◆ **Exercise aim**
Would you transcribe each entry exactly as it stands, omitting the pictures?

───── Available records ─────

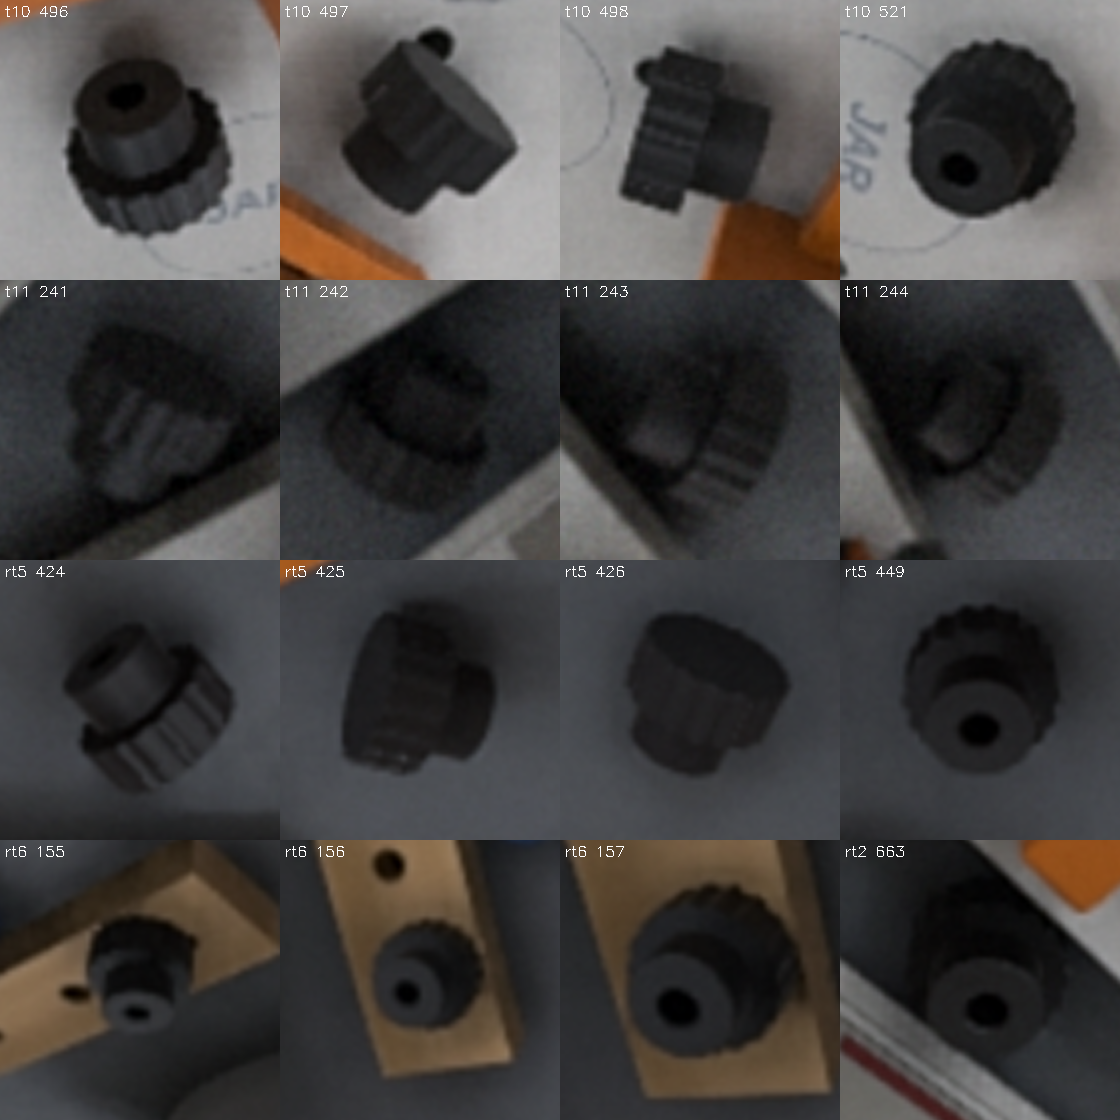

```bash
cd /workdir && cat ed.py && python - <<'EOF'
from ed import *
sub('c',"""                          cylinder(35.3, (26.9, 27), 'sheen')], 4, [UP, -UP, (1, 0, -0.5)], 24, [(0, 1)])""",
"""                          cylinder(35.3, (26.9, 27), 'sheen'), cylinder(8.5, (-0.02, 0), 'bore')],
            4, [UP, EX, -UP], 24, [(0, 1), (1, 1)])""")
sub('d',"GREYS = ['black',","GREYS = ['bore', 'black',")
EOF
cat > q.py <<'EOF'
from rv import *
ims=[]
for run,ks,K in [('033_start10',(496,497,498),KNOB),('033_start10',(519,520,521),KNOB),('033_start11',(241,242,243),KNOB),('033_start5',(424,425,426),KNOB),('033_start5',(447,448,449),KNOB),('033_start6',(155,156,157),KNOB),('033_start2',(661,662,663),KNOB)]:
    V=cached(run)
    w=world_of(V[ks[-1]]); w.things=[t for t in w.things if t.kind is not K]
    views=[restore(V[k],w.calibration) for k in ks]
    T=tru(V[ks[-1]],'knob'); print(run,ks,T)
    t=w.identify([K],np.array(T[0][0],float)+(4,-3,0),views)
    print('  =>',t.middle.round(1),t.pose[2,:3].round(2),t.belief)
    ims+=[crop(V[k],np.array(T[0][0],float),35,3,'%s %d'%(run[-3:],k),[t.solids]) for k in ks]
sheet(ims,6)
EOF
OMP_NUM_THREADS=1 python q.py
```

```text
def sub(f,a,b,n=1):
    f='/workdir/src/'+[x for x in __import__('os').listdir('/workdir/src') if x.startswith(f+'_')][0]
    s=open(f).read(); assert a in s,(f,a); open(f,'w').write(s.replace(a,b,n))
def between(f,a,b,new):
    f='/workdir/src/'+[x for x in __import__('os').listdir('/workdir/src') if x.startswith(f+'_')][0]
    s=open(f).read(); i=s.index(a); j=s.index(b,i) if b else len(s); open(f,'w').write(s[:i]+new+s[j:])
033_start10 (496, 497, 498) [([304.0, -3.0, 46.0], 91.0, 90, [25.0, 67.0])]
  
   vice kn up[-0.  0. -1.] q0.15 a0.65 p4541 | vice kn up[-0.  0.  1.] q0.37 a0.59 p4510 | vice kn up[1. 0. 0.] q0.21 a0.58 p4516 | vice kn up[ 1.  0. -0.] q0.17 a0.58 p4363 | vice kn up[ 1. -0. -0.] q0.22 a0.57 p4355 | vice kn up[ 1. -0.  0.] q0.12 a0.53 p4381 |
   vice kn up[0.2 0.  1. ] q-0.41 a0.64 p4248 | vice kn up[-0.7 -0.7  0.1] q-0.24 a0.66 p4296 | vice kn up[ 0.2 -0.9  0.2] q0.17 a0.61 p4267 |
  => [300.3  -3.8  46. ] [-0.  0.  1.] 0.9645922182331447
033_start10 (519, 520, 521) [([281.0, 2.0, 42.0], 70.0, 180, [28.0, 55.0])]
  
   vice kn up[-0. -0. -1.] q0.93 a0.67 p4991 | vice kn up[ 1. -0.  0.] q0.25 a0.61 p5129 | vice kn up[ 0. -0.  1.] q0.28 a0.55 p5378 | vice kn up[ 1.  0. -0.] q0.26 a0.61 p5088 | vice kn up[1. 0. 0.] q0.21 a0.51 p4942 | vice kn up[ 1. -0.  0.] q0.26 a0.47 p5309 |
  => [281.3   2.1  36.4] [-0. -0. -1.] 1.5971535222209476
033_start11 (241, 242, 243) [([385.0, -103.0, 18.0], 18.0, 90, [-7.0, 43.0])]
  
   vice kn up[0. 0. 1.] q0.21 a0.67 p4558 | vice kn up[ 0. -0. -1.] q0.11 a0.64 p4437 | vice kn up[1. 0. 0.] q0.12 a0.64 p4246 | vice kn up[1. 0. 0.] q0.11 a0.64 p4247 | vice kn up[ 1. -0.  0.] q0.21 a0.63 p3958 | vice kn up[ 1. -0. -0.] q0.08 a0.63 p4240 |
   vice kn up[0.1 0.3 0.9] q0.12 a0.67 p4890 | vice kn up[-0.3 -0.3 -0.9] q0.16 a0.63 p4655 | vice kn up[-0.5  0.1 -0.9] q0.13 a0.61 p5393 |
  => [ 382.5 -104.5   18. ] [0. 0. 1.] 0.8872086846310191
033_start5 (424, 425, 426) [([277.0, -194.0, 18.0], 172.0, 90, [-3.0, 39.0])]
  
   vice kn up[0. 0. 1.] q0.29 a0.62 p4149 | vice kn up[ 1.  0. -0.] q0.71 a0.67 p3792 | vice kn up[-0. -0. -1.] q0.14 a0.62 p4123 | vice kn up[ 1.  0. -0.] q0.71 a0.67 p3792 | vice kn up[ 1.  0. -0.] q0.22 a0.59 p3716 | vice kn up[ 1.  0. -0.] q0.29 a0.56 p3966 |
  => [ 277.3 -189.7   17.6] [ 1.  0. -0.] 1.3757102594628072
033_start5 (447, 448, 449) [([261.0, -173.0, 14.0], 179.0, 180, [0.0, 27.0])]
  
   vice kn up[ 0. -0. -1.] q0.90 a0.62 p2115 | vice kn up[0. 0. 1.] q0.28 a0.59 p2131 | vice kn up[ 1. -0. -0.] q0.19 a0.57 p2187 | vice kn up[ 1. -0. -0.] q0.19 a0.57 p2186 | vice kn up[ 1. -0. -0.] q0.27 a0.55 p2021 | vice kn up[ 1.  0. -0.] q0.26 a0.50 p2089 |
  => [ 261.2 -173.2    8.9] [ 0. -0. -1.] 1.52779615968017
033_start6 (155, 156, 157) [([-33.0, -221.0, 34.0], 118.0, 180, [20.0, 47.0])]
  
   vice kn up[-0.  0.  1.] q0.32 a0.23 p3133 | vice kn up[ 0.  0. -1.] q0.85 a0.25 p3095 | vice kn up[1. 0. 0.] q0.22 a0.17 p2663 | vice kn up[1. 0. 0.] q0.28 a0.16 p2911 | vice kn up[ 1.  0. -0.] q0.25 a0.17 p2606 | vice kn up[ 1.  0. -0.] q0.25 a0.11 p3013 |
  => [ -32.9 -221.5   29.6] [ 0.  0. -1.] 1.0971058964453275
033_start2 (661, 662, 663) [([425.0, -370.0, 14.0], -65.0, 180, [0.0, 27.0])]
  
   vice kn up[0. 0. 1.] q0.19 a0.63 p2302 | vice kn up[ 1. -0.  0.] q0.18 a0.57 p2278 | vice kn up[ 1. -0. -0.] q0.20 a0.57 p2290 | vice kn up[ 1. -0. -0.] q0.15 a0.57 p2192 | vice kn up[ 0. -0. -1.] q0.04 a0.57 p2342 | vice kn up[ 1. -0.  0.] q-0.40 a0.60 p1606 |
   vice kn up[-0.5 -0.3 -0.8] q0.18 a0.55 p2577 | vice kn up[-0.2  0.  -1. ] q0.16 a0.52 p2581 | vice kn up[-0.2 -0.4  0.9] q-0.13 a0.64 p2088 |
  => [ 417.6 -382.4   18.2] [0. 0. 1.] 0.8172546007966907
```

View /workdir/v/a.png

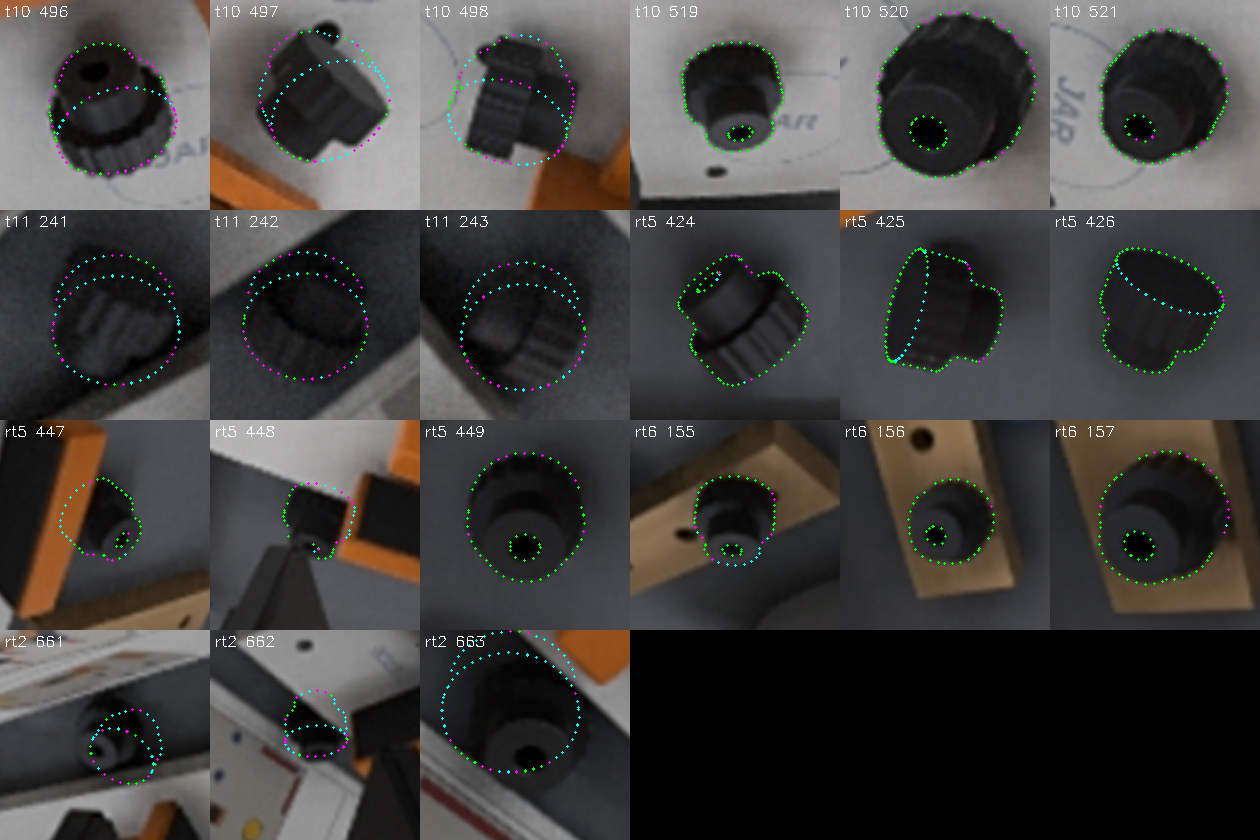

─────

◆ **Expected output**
```bash
cd /workdir && cat ed.py && python - <<'EOF'
from ed import *
sub('c',"""                          cylinder(35.3, (26.9, 27), 'sheen')], 4, [UP, -UP, (1, 0, -0.5)], 24, [(0, 1)])""",
"""                          cylinder(35.3, (26.9, 27), 'sheen'), cylinder(8.5, (-0.02, 0), 'bore')],
            4, [UP, EX, -UP], 24, [(0, 1), (1, 1)])""")
sub('d',"GREYS = ['black',","GREYS = ['bore', 'black',")
EOF
cat > q.py <<'EOF'
from rv import *
ims=[]
for run,ks,K in [('033_start10',(496,497,498),KNOB),('033_start10',(519,520,521),KNOB),('033_start11',(241,242,243),KNOB),('033_start5',(424,425,426),KNOB),('033_start5',(447,448,449),KNOB),('033_start6',(155,156,157),KNOB),('033_start2',(661,662,663),KNOB)]:
    V=cached(run)
    w=world_of(V[ks[-1]]); w.things=[t for t in w.things if t.kind is not K]
    views=[restore(V[k],w.calibration) for k in ks]
    T=tru(V[ks[-1]],'knob'); print(run,ks,T)
    t=w.identify([K],np.array(T[0][0],float)+(4,-3,0),views)
    print('  =>',t.middle.round(1),t.pose[2,:3].round(2),t.belief)
    ims+=[crop(V[k],np.array(T[0][0],float),35,3,'%s %d'%(run[-3:],k),[t.solids]) for k in ks]
sheet(ims,6)
EOF
OMP_NUM_THREADS=1 python q.py
```

```text
def sub(f,a,b,n=1):
    f='/workdir/src/'+[x for x in __import__('os').listdir('/workdir/src') if x.startswith(f+'_')][0]
    s=open(f).read(); assert a in s,(f,a); open(f,'w').write(s.replace(a,b,n))
def between(f,a,b,new):
    f='/workdir/src/'+[x for x in __import__('os').listdir('/workdir/src') if x.startswith(f+'_')][0]
    s=open(f).read(); i=s.index(a); j=s.index(b,i) if b else len(s); open(f,'w').write(s[:i]+new+s[j:])
033_start10 (496, 497, 498) [([304.0, -3.0, 46.0], 91.0, 90, [25.0, 67.0])]
  
   vice kn up[-0.  0. -1.] q0.15 a0.65 p4541 | vice kn up[-0.  0.  1.] q0.37 a0.59 p4510 | vice kn up[1. 0. 0.] q0.21 a0.58 p4516 | vice kn up[ 1.  0. -0.] q0.17 a0.58 p4363 | vice kn up[ 1. -0. -0.] q0.22 a0.57 p4355 | vice kn up[ 1. -0.  0.] q0.12 a0.53 p4381 |
   vice kn up[0.2 0.  1. ] q-0.41 a0.64 p4248 | vice kn up[-0.7 -0.7  0.1] q-0.24 a0.66 p4296 | vice kn up[ 0.2 -0.9  0.2] q0.17 a0.61 p4267 |
  => [300.3  -3.8  46. ] [-0.  0.  1.] 0.9645922182331447
033_start10 (519, 520, 521) [([281.0, 2.0, 42.0], 70.0, 180, [28.0, 55.0])]
  
   vice kn up[-0. -0. -1.] q0.93 a0.67 p4991 | vice kn up[ 1. -0.  0.] q0.25 a0.61 p5129 | vice kn up[ 0. -0.  1.] q0.28 a0.55 p5378 | vice kn up[ 1.  0. -0.] q0.26 a0.61 p5088 | vice kn up[1. 0. 0.] q0.21 a0.51 p4942 | vice kn up[ 1. -0.  0.] q0.26 a0.47 p5309 |
  => [281.3   2.1  36.4] [-0. -0. -1.] 1.5971535222209476
033_start11 (241, 242, 243) [([385.0, -103.0, 18.0], 18.0, 90, [-7.0, 43.0])]
  
   vice kn up[0. 0. 1.] q0.21 a0.67 p4558 | vice kn up[ 0. -0. -1.] q0.11 a0.64 p4437 | vice kn up[1. 0. 0.] q0.12 a0.64 p4246 | vice kn up[1. 0. 0.] q0.11 a0.64 p4247 | vice kn up[ 1. -0.  0.] q0.21 a0.63 p3958 | vice kn up[ 1. -0. -0.] q0.08 a0.63 p4240 |
   vice kn up[0.1 0.3 0.9] q0.12 a0.67 p4890 | vice kn up[-0.3 -0.3 -0.9] q0.16 a0.63 p4655 | vice kn up[-0.5  0.1 -0.9] q0.13 a0.61 p5393 |
  => [ 382.5 -104.5   18. ] [0. 0. 1.] 0.8872086846310191
033_start5 (424, 425, 426) [([277.0, -194.0, 18.0], 172.0, 90, [-3.0, 39.0])]
  
   vice kn up[0. 0. 1.] q0.29 a0.62 p4149 | vice kn up[ 1.  0. -0.] q0.71 a0.67 p3792 | vice kn up[-0. -0. -1.] q0.14 a0.62 p4123 | vice kn up[ 1.  0. -0.] q0.71 a0.67 p3792 | vice kn up[ 1.  0. -0.] q0.22 a0.59 p3716 | vice kn up[ 1.  0. -0.] q0.29 a0.56 p3966 |
  => [ 277.3 -189.7   17.6] [ 1.  0. -0.] 1.3757102594628072
033_start5 (447, 448, 449) [([261.0, -173.0, 14.0], 179.0, 180, [0.0, 27.0])]
  
   vice kn up[ 0. -0. -1.] q0.90 a0.62 p2115 | vice kn up[0. 0. 1.] q0.28 a0.59 p2131 | vice kn up[ 1. -0. -0.] q0.19 a0.57 p2187 | vice kn up[ 1. -0. -0.] q0.19 a0.57 p2186 | vice kn up[ 1. -0. -0.] q0.27 a0.55 p2021 | vice kn up[ 1.  0. -0.] q0.26 a0.50 p2089 |
  => [ 261.2 -173.2    8.9] [ 0. -0. -1.] 1.52779615968017
033_start6 (155, 156, 157) [([-33.0, -221.0, 34.0], 118.0, 180, [20.0, 47.0])]
  
   vice kn up[-0.  0.  1.] q0.32 a0.23 p3133 | vice kn up[ 0.  0. -1.] q0.85 a0.25 p3095 | vice kn up[1. 0. 0.] q0.22 a0.17 p2663 | vice kn up[1. 0. 0.] q0.28 a0.16 p2911 | vice kn up[ 1.  0. -0.] q0.25 a0.17 p2606 | vice kn up[ 1.  0. -0.] q0.25 a0.11 p3013 |
  => [ -32.9 -221.5   29.6] [ 0.  0. -1.] 1.0971058964453275
033_start2 (661, 662, 663) [([425.0, -370.0, 14.0], -65.0, 180, [0.0, 27.0])]
  
   vice kn up[0. 0. 1.] q0.19 a0.63 p2302 | vice kn up[ 1. -0.  0.] q0.18 a0.57 p2278 | vice kn up[ 1. -0. -0.] q0.20 a0.57 p2290 | vice kn up[ 1. -0. -0.] q0.15 a0.57 p2192 | vice kn up[ 0. -0. -1.] q0.04 a0.57 p2342 | vice kn up[ 1. -0.  0.] q-0.40 a0.60 p1606 |
   vice kn up[-0.5 -0.3 -0.8] q0.18 a0.55 p2577 | vice kn up[-0.2  0.  -1. ] q0.16 a0.52 p2581 | vice kn up[-0.2 -0.4  0.9] q-0.13 a0.64 p2088 |
  => [ 417.6 -382.4   18.2] [0. 0. 1.] 0.8172546007966907
```

View /workdir/v/a.png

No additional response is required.